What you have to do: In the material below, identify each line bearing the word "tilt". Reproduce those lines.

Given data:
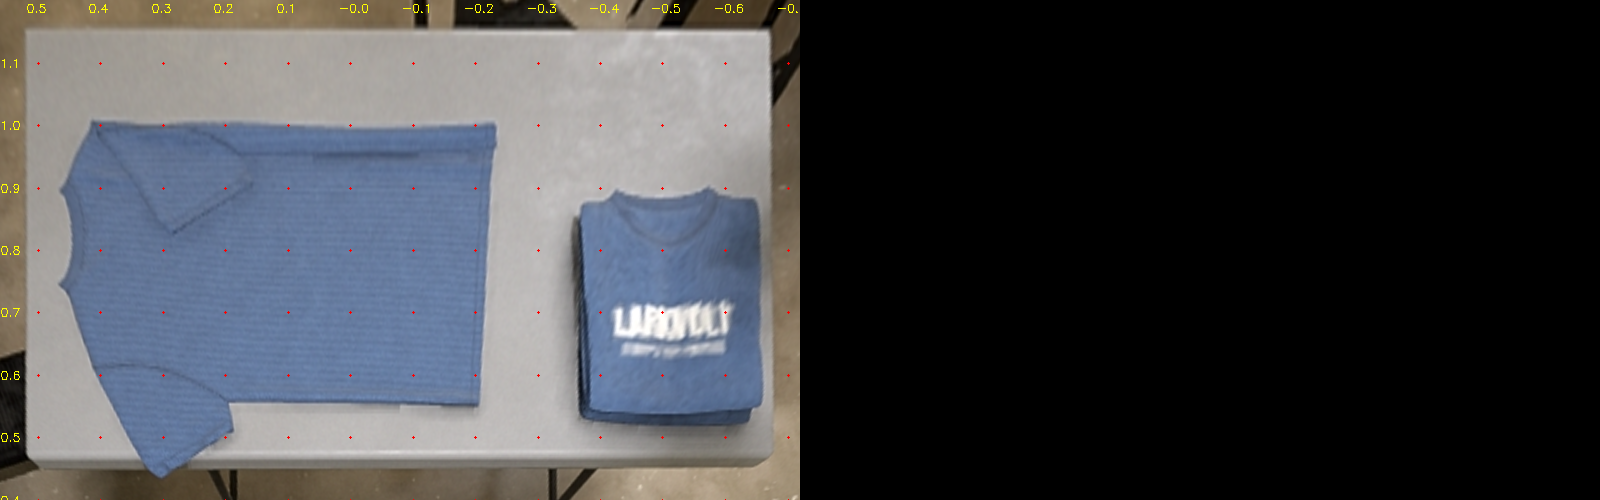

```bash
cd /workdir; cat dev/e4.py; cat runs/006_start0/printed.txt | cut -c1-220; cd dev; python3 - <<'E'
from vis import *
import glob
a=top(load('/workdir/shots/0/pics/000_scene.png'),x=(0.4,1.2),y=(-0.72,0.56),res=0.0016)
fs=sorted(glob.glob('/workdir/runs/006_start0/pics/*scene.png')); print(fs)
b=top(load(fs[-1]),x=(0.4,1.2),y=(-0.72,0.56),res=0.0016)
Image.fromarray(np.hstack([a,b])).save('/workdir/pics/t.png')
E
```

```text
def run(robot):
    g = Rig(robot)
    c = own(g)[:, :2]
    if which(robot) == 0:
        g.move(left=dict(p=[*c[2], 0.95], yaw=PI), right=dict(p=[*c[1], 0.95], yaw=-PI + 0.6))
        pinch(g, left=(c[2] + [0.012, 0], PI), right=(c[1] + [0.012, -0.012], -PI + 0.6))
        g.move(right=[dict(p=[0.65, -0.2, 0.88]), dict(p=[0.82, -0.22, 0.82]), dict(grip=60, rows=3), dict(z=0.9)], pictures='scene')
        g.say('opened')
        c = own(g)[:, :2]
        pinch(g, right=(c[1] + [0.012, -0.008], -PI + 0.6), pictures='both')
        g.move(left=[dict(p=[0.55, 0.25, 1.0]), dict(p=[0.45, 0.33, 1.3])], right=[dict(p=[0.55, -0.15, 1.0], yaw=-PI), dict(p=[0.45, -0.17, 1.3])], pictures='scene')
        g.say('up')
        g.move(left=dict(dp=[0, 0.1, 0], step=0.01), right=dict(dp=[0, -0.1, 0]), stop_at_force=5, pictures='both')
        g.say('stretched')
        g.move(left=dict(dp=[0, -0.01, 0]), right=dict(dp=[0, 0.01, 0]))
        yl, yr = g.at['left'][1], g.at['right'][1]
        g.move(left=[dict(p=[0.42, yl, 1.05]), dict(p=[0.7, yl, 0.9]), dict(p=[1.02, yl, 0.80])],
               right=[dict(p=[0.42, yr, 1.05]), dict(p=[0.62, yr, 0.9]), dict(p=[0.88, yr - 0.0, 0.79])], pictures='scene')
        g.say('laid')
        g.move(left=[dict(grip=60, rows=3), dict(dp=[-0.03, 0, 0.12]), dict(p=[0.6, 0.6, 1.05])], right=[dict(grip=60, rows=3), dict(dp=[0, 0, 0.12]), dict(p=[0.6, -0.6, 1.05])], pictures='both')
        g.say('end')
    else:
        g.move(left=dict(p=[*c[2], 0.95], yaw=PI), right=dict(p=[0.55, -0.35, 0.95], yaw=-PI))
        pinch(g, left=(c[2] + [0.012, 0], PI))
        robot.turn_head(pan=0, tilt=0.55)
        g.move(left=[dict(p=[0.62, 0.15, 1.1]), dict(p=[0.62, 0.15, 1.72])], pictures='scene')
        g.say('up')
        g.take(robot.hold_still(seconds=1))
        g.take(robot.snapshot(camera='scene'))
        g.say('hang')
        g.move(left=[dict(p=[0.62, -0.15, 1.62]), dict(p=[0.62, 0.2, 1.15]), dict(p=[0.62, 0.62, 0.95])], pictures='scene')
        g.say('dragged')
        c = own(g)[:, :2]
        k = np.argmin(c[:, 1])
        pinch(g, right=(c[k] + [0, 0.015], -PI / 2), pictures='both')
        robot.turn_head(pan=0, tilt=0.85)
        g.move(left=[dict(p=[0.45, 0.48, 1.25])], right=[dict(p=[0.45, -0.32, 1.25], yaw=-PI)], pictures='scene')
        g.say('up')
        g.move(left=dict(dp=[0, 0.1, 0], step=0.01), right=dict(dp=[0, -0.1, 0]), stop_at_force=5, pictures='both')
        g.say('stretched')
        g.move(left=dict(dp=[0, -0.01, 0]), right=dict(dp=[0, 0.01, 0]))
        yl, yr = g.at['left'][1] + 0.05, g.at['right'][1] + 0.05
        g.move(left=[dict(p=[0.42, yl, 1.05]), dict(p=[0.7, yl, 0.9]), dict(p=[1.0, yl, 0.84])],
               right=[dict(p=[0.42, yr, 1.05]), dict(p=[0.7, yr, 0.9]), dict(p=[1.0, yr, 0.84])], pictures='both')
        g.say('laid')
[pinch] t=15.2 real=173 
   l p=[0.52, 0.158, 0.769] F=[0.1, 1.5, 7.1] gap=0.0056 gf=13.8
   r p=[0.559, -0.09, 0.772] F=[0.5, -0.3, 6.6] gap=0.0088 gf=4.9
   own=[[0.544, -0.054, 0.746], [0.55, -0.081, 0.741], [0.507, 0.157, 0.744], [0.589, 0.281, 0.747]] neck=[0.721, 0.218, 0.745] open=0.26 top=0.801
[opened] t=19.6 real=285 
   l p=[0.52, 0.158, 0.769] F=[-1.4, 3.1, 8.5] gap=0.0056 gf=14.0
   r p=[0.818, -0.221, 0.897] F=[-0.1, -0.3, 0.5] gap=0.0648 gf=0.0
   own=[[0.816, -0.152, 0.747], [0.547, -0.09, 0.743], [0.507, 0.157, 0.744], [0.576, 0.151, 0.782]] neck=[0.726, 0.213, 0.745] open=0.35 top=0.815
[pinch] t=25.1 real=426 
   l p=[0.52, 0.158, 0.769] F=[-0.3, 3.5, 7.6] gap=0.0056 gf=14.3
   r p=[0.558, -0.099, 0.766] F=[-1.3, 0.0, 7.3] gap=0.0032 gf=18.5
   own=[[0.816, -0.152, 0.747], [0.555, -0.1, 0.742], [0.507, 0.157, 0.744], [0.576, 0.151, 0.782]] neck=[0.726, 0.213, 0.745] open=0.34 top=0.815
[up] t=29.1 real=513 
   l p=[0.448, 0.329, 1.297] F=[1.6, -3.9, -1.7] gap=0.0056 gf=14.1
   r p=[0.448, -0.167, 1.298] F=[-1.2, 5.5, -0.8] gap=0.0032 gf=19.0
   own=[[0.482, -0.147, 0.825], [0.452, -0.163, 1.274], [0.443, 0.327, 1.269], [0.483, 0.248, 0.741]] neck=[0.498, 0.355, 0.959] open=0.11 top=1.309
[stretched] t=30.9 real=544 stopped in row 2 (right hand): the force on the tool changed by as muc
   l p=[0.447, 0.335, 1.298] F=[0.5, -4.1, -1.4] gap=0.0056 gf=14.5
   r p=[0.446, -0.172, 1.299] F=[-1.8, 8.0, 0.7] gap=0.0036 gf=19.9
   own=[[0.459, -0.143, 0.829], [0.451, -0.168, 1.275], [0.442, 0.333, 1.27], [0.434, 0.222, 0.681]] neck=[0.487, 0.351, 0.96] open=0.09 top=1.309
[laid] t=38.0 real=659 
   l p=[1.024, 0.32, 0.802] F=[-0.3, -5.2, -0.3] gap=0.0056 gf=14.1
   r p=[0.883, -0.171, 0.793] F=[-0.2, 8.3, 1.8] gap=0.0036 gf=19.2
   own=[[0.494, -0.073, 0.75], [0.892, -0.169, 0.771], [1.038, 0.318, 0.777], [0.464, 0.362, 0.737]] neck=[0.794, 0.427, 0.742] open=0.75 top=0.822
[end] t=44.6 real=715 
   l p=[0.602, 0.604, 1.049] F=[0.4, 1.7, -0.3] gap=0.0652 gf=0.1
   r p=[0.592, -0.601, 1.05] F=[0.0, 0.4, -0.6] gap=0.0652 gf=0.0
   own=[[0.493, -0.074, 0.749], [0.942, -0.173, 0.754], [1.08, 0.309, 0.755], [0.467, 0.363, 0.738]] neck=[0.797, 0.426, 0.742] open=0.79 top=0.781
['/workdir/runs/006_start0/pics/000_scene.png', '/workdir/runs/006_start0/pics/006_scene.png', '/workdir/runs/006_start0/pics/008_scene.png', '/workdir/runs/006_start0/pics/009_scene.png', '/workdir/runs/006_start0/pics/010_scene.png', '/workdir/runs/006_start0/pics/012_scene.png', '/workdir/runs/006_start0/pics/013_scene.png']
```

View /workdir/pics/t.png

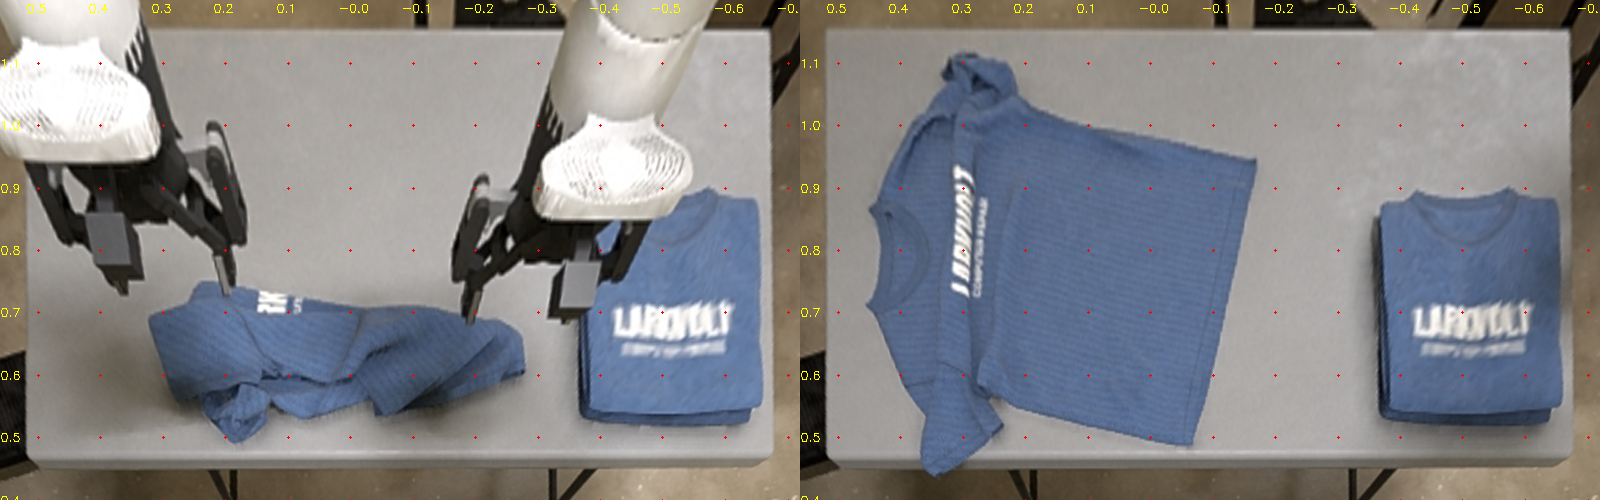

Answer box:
        robot.turn_head(pan=0, tilt=0.55)
        robot.turn_head(pan=0, tilt=0.85)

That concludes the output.